Évaluation environnementale
L'article R. 151-20 du Code de l'urbanisme est relatif aux zones à urbaniser (AU). Il définit les conditions dans lesquelles les secteurs destinés à être ouverts à l'urbanisation peuvent être classés en zone à urbaniser.
Le décret n° 2021-851 du 29 juin 2021 crée un article R. 151-20-1, qui dispose que : « Par dérogation à l'article R. 151-20, dans le périmètre d'une opération d'intérêt national destinée à accueillir une installation nucléaire de base telle que définie à l'article L. 593-2 du code de l'environnement, les dispositions qui subordonnent l'ouverture à l'urbanisation des zones "AU" à l'existence dans leur périphérie immédiate de voies et réseaux suffisants ne s'appliquent pas aux constructions, travaux, installations et aménagements nécessaires à la mise en œuvre de cette installation. »
Les requérants soutiennent que cette dérogation aurait dû faire l’objet d’une évaluation environnementale.
Après avoir rappelé ce qu’est une installation nucléaire de base aux termes de l'article L. 593-2 du Code de l'environnement et ce que recouvre une opération d’intérêt national en application de l’article R. 102-3 du Code de l'urbanisme, le Conseil d’État retient que « Les dispositions litigieuses du décret attaqué, qui modifient ponctuellement le régime de l'urbanisation des zones destinées à accueillir (…) une installation nucléaire de base définie à l'article L. 593-2 du code de l'environnement dans le périmètre d'une opération d'intérêt national destinée à accueillir une telle installation, ne sont pas au nombre des plans, schémas, programmes et autres documents de planification devant systématiquement ou à la suite d'un examen au cas par cas faire l'objet d'une évaluation environnementale.
 
Participation du public
Les requérants estimaient par ailleurs que le décret litigieux aurait dû donner lieu à une consultation du public.
Aux termes de l'article L. 123-19-1 du Code de l'environnement qui définit les conditions et limites dans lesquelles le principe de participation du public est applicable aux décisions des autorités publiques, autres qu’individuelles, ayant une incidence sur l'environnement lorsque celles-ci ne sont pas soumises à une procédure particulière organisant la participation du public à leur élaboration, «  (…) Ne sont pas regardées comme ayant une incidence sur l'environnement les décisions qui ont sur ce dernier un effet indirect ou non significatif (...) ».

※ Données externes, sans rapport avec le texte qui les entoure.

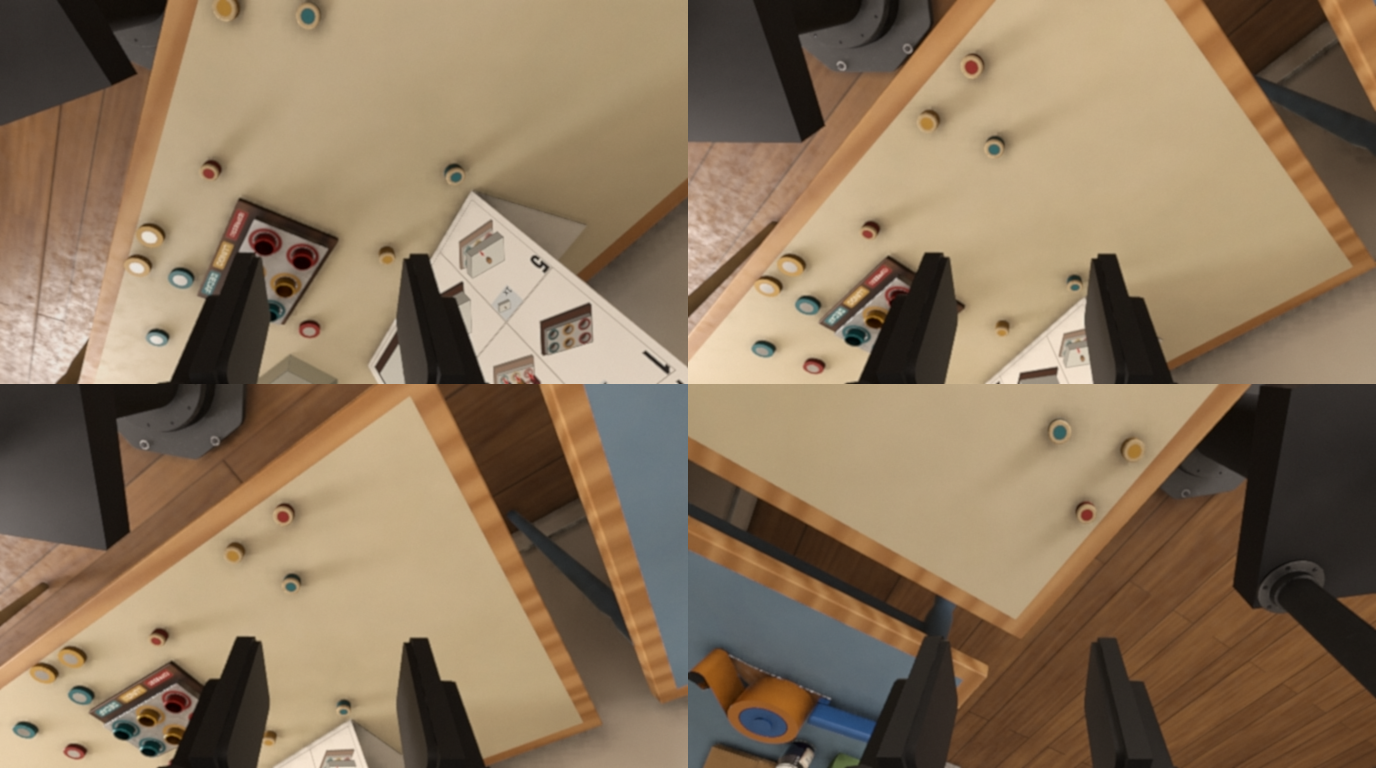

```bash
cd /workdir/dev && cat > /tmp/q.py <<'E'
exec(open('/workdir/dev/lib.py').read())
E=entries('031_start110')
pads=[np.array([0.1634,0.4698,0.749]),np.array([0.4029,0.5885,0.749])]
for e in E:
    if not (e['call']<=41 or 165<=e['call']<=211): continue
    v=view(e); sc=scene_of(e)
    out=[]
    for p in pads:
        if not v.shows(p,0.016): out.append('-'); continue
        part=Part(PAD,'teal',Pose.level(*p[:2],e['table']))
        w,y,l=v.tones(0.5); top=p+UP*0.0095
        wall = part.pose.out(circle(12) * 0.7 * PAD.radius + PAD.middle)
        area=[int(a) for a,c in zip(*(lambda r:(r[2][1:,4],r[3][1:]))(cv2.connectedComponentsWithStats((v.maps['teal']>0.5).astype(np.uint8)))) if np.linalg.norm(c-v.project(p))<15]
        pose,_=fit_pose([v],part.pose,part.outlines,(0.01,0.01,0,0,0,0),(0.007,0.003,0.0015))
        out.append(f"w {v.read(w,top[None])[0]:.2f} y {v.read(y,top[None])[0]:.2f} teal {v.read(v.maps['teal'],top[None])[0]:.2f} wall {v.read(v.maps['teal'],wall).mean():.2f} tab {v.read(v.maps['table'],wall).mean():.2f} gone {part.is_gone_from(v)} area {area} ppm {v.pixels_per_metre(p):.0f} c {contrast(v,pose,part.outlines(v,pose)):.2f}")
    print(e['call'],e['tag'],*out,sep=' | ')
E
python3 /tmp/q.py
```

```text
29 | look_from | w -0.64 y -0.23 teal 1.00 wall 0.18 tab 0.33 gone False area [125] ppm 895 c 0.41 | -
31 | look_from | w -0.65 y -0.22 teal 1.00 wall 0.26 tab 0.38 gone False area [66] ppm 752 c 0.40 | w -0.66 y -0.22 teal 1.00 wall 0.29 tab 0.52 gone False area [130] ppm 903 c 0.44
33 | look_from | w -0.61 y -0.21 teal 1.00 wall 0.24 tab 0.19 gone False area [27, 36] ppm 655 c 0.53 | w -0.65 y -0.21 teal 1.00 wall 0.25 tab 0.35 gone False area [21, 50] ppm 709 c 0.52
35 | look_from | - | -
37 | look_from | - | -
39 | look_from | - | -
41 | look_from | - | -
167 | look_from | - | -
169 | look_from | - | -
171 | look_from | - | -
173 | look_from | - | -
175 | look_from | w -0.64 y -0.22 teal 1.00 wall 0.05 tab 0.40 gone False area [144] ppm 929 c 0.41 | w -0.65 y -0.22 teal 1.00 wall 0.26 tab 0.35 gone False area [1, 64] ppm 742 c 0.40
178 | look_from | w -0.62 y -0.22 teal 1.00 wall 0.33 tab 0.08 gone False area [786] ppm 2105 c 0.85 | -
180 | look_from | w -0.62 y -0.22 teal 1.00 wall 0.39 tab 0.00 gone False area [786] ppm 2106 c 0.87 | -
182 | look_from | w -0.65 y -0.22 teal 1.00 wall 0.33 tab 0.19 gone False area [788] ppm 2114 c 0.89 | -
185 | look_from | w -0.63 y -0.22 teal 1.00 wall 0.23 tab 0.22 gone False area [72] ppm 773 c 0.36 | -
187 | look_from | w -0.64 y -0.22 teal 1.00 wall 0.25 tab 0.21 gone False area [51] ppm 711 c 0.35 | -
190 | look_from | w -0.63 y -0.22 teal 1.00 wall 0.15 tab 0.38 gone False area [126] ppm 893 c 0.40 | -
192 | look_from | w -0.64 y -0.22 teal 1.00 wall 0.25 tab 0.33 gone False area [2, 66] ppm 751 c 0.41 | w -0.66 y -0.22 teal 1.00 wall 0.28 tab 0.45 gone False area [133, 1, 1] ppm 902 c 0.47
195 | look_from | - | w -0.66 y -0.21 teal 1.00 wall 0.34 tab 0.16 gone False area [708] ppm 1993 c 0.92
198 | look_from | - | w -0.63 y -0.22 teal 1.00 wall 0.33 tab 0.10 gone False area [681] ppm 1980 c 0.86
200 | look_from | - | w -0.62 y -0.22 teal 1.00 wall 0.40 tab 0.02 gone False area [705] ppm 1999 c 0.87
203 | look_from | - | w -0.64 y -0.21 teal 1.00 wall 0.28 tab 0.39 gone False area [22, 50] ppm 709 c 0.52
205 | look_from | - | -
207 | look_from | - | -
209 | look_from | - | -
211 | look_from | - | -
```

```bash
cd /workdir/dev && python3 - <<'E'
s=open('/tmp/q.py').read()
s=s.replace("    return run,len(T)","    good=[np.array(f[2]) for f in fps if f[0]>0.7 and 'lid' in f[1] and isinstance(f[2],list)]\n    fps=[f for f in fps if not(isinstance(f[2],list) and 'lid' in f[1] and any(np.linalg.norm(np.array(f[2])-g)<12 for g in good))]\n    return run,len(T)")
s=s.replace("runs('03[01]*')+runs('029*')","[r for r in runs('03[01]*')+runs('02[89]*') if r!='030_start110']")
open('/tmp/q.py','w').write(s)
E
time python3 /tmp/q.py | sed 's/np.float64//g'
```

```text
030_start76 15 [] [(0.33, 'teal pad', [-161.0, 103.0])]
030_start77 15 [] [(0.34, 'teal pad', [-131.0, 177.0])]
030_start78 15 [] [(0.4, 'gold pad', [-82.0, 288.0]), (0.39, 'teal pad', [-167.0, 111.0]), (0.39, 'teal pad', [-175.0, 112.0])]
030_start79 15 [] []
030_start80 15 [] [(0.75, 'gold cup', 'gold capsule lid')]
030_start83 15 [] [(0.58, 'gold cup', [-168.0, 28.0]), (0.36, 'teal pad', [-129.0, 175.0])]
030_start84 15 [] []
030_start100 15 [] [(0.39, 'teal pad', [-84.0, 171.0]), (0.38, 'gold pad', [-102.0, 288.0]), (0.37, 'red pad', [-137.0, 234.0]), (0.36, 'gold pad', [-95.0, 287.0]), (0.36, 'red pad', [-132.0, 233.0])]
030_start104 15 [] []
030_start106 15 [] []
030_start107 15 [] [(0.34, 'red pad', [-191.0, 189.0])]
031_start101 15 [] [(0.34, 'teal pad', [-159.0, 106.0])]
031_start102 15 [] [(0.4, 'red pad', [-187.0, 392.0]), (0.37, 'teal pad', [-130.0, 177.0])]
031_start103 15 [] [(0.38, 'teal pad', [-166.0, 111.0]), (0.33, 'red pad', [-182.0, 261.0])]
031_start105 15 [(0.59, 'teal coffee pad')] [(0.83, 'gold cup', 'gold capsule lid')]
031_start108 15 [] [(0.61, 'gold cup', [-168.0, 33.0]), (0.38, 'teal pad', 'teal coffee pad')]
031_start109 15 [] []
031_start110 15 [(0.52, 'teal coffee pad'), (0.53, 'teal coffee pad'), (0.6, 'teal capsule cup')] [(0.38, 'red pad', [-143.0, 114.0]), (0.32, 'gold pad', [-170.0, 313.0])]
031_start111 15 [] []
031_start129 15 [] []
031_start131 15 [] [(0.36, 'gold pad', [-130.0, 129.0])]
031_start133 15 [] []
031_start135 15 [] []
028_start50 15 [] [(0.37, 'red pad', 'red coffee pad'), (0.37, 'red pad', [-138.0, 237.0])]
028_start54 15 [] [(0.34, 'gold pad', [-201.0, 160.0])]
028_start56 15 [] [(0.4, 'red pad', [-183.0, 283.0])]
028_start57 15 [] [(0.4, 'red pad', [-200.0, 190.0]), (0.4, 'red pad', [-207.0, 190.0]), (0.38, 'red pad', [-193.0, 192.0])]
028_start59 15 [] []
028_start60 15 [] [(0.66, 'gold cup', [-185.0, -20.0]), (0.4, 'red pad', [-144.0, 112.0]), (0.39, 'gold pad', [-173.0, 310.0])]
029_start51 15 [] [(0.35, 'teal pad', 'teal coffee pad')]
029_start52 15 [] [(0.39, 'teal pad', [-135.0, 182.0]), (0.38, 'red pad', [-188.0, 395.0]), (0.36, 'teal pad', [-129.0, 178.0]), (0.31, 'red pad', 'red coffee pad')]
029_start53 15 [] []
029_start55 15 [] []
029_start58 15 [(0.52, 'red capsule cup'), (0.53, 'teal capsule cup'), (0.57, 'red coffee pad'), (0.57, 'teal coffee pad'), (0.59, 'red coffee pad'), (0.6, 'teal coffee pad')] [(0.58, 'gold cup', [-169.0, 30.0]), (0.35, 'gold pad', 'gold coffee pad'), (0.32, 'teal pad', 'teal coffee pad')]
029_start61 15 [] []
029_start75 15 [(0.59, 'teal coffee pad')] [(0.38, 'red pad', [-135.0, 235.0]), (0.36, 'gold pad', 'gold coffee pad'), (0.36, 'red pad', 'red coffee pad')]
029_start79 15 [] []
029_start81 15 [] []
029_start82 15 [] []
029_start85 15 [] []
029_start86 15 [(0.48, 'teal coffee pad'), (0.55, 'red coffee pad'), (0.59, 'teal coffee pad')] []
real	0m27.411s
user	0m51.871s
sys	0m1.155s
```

La haute juridiction, considère que le décret attaqué, qui n'a ni pour objet ni pour effet de dispenser les travaux et opérations susceptibles d'être réalisés dans le périmètre qu'il mentionne « n'est pas, par lui-même, susceptible d'avoir une incidence directe et significative sur l'environnement » et ne devait pas être soumis à participation du public.
 Le Conseil d’État écarte enfin les moyens relatifs au principe constitutionnel selon lequel les collectivités territoriales « s'administrent librement » dans les conditions définies par la loi et les moyens invoquant le détournement de procédure et de pouvoir.
 La requête de l'association Réseau sortir du nucléaire est rejetée.
 
Recours pour excès de pouvoir dirigé contre l’arrêté ministériel
Se posait la question de la compétence du Conseil d’État pour statuer sur un tel acte administratif. Aux termes de l'article R. 311-1 du Code de justice administrative, la haute juridiction est notamment compétente pour connaître en premier et dernier ressort des recours dirigés contre les actes réglementaires des ministres.
Le Conseil note que l'autorisation administrative accordée, en l’occurrence par le ministre chargé de l'énergie, a pour objet d'autoriser l'exploitation d'une installation de production d'électricité et désigne non seulement le titulaire de cette autorisation mais également le mode de production et la capacité autorisée ainsi que le lieu d'implantation de l'installation. Cette décision ne présente donc pas de caractère réglementaire et n'est ainsi pas au nombre des décisions mentionnées par l'article R. 311-1 précité. Le litige relève de la compétence du tribunal administratif du territoire dans lequel se trouve la centrale dite EPR de Flamanville 3, à savoir le tribunal administratif de Caen.